Berlin: The European Central Bank on Wednesday (June 8) took the unprecedented step of buying corporate bonds, its latest weapon in a desperate battle to kick-start sluggish growth and inflation in the eurozone.
Having already slashed interest rates to below zero and pumped massive amounts of cash into financial markets, it started to directly finance businesses by buying their debt in the bond market.
In the first major trades, the ECB bought millions of euros worth of bonds of French power company Engie and Spain's Telefonica, reported the Bloomberg financial news wire, citing unnamed market players.
Other purchases were of debt issued by brewer Anheuser-Busch InBev, German engineering giant Siemens, Italian insurer Assicurazioni Generali and French automaker Renault, Bloomberg said.
ECB chief Mario Draghi hopes the scheme - set to be worth billions of euros every month - will deliver the financial medicine directly where it is needed, with Europe's major public corporations.
The Frankfurt-based bank wants companies to use the extra cash to boost investment, creating jobs and growth in the flagging 19-country currency bloc.
With prices currently falling, the ECB hopes to boost activity and raise inflation back to close to two percent, a level it deems healthy for growth.
Critics however charge that the ECB is overstepping its mandate by lavishing billions on corporate giants and say it could be distorting markets and creating bubbles.
Some also fear that large companies - which already have access to cheap money thanks to rock-bottom interest rates - could be tempted to use the extra liquidity for risky merger and take-over gambles.
To kick-start lending in the bloc, the ECB has already made unprecedented amounts of ultra-cheap loans available to banks on condition they pass it on as credit for businesses and households.
The ECB has also embarked on a major asset purchase programme known as quantitative easing, or QE.
It has beefed up that scheme from €60 billion to €80 billion (US$68 billion to US$91 billion) a month until March 2017, with part of the extra money earmarked for the new corporate bond purchases.
Under the so-called corporate sector purchase programme, or CSPP, the central bank will buy euro-denominated, investment grade corporate bonds that mature within six months to 30 years.
Many analysts are betting on a monthly volume of €5 billion to €10 billion, while Germany's Commerzbank expects just three to five billion euros in the long term.
The ECB is making the purchases through the national banks of Belgium, Finland, France, Germany, Italy and Spain.
These six national central banks will publish lists of bonds they hold on a weekly basis, starting Monday July 18, without revealing the exact amounts of their holdings.
The ECB has said it won't buy bonds issued by banks or bank subsidiaries - but it can buy bonds of, for instance, a car company such as Volkswagen that operates an 'internal bank'.
The eurozone central bank has also said it will be able to hold on to bonds even if the companies' ratings are downgraded to sub-investment grade, so-called "fallen angels".

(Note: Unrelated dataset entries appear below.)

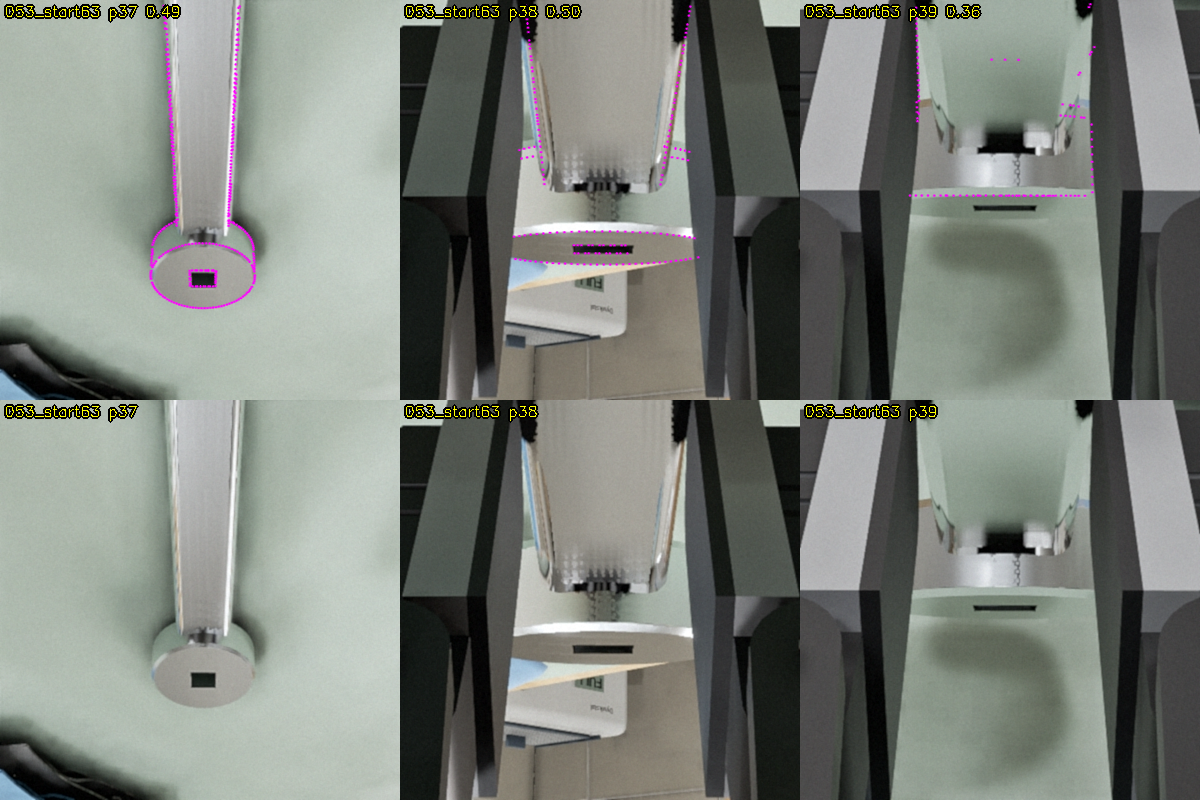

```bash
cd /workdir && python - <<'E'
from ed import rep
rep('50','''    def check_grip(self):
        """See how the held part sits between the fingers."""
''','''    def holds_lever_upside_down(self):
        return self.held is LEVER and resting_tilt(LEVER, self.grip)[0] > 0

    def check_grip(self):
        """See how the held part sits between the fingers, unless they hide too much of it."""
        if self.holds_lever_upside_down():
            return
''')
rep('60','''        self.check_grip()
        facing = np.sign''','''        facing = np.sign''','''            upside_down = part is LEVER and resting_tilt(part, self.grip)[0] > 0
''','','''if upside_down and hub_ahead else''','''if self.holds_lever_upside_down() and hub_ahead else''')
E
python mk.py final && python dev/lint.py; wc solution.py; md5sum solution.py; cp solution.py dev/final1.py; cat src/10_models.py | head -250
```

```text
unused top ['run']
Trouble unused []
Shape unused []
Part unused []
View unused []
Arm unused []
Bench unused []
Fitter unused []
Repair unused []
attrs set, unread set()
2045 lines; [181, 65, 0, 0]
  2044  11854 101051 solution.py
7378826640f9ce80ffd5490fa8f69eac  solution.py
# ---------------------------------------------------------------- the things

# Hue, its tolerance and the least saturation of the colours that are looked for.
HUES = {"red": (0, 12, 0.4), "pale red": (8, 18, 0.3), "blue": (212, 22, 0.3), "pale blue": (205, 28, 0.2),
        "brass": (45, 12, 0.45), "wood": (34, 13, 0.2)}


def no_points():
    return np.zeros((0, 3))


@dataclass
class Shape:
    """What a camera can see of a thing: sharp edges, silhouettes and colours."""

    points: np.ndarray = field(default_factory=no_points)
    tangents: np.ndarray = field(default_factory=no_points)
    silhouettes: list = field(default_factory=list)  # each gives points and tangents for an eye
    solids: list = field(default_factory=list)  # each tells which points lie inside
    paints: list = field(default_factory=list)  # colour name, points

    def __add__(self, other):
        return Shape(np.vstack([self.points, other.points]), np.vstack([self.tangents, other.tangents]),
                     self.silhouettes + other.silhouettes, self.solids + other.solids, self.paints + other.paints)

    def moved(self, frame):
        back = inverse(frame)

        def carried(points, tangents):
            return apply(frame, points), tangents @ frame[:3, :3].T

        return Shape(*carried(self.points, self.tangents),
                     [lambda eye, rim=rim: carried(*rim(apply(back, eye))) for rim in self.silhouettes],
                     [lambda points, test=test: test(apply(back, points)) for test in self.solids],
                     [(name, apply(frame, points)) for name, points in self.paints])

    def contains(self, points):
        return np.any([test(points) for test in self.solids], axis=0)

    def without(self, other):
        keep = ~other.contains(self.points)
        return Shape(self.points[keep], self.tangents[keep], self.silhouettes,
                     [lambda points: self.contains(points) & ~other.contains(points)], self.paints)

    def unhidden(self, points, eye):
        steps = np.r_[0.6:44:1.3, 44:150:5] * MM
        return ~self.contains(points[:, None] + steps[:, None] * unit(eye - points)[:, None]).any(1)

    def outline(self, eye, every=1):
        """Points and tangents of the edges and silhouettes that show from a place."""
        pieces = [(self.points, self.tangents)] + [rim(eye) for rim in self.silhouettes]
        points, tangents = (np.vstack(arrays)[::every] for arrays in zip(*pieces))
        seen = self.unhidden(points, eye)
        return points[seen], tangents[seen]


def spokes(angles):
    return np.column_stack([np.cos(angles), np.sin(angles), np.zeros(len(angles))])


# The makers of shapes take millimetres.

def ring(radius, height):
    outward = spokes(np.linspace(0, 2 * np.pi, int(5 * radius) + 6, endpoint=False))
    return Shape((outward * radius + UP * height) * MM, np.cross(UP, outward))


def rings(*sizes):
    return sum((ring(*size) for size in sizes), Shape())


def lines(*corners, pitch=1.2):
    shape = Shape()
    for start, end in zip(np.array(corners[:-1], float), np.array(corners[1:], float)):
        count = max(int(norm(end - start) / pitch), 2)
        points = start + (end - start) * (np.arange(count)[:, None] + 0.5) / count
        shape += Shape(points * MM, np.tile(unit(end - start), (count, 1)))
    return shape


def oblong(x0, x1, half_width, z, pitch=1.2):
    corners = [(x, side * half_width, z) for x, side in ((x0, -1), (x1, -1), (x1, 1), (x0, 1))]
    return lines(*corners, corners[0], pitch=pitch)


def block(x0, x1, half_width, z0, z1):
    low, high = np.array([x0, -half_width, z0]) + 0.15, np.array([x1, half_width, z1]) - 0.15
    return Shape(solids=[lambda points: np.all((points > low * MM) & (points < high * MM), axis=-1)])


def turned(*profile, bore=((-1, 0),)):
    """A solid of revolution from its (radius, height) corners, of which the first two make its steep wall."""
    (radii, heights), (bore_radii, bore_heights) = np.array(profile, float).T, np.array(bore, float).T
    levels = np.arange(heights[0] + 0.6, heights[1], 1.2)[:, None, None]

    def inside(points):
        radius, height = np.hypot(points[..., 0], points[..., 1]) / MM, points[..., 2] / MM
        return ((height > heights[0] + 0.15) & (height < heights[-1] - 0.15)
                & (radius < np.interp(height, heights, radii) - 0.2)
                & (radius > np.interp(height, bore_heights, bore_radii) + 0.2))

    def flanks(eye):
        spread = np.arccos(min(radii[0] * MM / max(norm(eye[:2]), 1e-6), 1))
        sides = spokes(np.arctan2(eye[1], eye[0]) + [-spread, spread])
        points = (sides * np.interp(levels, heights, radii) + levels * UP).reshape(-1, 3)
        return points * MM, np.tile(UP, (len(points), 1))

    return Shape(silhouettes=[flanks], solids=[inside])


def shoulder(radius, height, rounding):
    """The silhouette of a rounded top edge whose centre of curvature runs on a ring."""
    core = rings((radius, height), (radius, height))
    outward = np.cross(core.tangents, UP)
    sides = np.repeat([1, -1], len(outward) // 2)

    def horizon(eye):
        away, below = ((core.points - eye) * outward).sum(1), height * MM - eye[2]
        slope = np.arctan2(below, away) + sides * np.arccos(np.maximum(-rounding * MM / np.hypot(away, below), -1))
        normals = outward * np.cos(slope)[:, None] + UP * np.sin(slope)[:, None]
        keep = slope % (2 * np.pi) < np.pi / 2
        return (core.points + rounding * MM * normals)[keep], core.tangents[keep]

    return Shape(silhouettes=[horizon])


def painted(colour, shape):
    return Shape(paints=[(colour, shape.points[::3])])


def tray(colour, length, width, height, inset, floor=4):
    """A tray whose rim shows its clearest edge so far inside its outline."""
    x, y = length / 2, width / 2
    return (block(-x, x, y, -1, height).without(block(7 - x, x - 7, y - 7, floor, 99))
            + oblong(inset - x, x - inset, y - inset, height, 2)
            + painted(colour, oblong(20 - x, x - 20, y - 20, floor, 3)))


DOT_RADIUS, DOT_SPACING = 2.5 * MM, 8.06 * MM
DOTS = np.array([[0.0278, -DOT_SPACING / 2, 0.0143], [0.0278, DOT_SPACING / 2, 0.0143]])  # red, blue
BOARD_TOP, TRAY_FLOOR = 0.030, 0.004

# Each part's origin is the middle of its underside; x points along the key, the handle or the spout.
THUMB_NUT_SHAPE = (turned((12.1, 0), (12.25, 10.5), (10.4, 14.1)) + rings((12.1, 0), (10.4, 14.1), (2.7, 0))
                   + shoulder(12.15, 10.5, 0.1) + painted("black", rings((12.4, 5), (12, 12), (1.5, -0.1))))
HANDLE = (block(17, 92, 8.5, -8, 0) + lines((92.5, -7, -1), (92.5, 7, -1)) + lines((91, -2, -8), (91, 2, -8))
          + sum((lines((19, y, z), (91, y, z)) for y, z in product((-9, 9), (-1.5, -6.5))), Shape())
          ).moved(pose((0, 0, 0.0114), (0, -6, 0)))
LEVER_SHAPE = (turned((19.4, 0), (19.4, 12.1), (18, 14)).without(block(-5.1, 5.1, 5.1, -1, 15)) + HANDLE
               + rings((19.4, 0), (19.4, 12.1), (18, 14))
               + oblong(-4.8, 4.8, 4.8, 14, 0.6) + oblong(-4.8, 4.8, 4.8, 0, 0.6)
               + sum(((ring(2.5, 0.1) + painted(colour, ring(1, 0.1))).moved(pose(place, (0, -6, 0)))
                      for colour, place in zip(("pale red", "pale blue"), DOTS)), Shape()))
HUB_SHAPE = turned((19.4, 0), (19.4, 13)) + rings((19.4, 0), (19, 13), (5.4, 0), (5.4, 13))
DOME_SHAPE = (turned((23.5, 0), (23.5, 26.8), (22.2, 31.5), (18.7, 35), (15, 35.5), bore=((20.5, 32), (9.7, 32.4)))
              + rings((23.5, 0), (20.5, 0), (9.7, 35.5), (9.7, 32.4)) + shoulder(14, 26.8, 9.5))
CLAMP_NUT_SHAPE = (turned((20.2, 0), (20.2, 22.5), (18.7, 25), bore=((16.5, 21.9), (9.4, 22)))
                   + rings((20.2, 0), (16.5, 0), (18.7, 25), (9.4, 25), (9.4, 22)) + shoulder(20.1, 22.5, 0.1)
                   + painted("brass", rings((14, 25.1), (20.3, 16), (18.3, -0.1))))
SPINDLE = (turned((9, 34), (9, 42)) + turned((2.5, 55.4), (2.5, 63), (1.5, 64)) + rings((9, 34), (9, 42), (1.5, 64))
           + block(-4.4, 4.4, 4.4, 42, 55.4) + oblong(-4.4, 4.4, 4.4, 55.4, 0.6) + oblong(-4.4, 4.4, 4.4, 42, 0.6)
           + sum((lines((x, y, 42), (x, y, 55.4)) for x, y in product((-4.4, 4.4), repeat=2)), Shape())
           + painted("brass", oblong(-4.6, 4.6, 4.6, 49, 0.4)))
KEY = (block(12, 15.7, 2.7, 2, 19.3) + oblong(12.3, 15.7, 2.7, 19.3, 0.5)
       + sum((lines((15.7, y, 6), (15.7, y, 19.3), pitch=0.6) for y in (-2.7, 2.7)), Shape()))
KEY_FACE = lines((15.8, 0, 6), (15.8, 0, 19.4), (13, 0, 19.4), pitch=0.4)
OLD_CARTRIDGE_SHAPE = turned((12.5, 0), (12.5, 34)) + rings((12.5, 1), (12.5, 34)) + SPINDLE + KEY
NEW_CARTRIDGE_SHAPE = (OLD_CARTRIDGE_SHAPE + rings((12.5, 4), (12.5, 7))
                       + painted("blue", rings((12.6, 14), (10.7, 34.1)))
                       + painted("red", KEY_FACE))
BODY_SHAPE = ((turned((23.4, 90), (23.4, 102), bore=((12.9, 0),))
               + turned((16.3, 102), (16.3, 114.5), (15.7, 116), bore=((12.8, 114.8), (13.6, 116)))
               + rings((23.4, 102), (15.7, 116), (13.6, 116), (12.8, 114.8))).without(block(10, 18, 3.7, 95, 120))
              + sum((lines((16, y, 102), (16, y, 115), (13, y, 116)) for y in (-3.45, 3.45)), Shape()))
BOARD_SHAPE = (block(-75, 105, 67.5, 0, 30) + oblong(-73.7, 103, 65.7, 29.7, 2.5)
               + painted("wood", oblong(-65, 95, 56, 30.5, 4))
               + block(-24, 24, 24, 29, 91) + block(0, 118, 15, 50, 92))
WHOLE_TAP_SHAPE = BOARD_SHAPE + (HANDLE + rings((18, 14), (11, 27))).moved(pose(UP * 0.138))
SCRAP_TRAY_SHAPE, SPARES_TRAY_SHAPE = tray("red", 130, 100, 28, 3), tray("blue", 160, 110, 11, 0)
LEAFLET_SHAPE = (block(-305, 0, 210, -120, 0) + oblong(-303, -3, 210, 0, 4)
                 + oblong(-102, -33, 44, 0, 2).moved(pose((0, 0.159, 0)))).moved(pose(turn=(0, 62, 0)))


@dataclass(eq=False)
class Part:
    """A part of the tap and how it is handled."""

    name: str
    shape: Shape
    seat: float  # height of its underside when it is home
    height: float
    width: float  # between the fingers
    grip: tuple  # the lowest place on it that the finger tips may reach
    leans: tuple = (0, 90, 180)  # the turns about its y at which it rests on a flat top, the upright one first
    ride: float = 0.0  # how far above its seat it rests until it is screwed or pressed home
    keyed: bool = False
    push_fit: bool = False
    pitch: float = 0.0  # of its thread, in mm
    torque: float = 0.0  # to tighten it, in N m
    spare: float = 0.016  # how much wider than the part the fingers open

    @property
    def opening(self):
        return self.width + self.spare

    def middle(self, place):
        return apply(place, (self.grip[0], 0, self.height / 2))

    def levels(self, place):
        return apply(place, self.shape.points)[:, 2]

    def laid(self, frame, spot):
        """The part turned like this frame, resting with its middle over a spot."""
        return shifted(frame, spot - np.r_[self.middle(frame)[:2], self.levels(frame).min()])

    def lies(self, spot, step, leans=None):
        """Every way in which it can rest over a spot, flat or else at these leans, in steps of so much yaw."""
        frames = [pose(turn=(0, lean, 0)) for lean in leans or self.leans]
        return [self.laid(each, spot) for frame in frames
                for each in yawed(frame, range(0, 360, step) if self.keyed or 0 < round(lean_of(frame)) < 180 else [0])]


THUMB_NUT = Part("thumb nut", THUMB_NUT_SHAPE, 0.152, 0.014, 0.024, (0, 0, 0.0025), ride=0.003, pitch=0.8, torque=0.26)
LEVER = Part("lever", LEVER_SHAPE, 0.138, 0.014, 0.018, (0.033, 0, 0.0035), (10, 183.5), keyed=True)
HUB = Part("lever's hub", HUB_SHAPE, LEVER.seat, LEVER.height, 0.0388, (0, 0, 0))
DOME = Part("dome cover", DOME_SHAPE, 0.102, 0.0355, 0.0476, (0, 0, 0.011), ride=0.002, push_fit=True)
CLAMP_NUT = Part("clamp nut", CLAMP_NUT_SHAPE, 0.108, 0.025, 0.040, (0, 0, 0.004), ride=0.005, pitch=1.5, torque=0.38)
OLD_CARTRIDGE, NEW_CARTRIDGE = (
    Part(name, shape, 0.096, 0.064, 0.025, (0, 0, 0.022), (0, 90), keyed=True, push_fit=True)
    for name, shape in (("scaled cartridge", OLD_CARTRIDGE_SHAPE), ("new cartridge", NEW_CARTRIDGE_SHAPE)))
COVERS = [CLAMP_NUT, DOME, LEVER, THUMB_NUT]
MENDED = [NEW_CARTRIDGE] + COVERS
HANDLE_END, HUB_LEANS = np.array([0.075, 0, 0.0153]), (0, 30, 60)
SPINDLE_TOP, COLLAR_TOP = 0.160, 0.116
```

The market for corporate bonds is far smaller than for sovereign bonds or for stocks. European businesses rely mainly on bank loans rather than bonds to raise capital.
The total volume of eligible bonds is estimated at €500-700 billion.
Companies have issued a flurry of bonds since Draghi announced in March that the ECB would intervene in the corporate bond market, a first on this scale for a large central bank.
Early spring saw the biggest euro-denominated corporate bond issue of all time by AB Inbev, worth more than €13 billion, while US companies like FedEx and IBM have issued bonds through their European subsidiaries.
Capital Economics said that, despite the initial spike in bond issuance, there was unlikely to be a major long-term impact on inflation and growth.
Despite all the cheap money already available to them, companies have refrained from boosting their investment so far, wrote its Europe economist Jack Allen.
"Demand is still subdued and there is a large amount of spare capacity in the economy, so firms are unlikely to feel a strong need to increase investment," he wrote.
"The upshot is that while the ECB's corporate bond purchases seem to have had a positive effect so far, they are unlikely to materially impact the outlook for economic growth and inflation."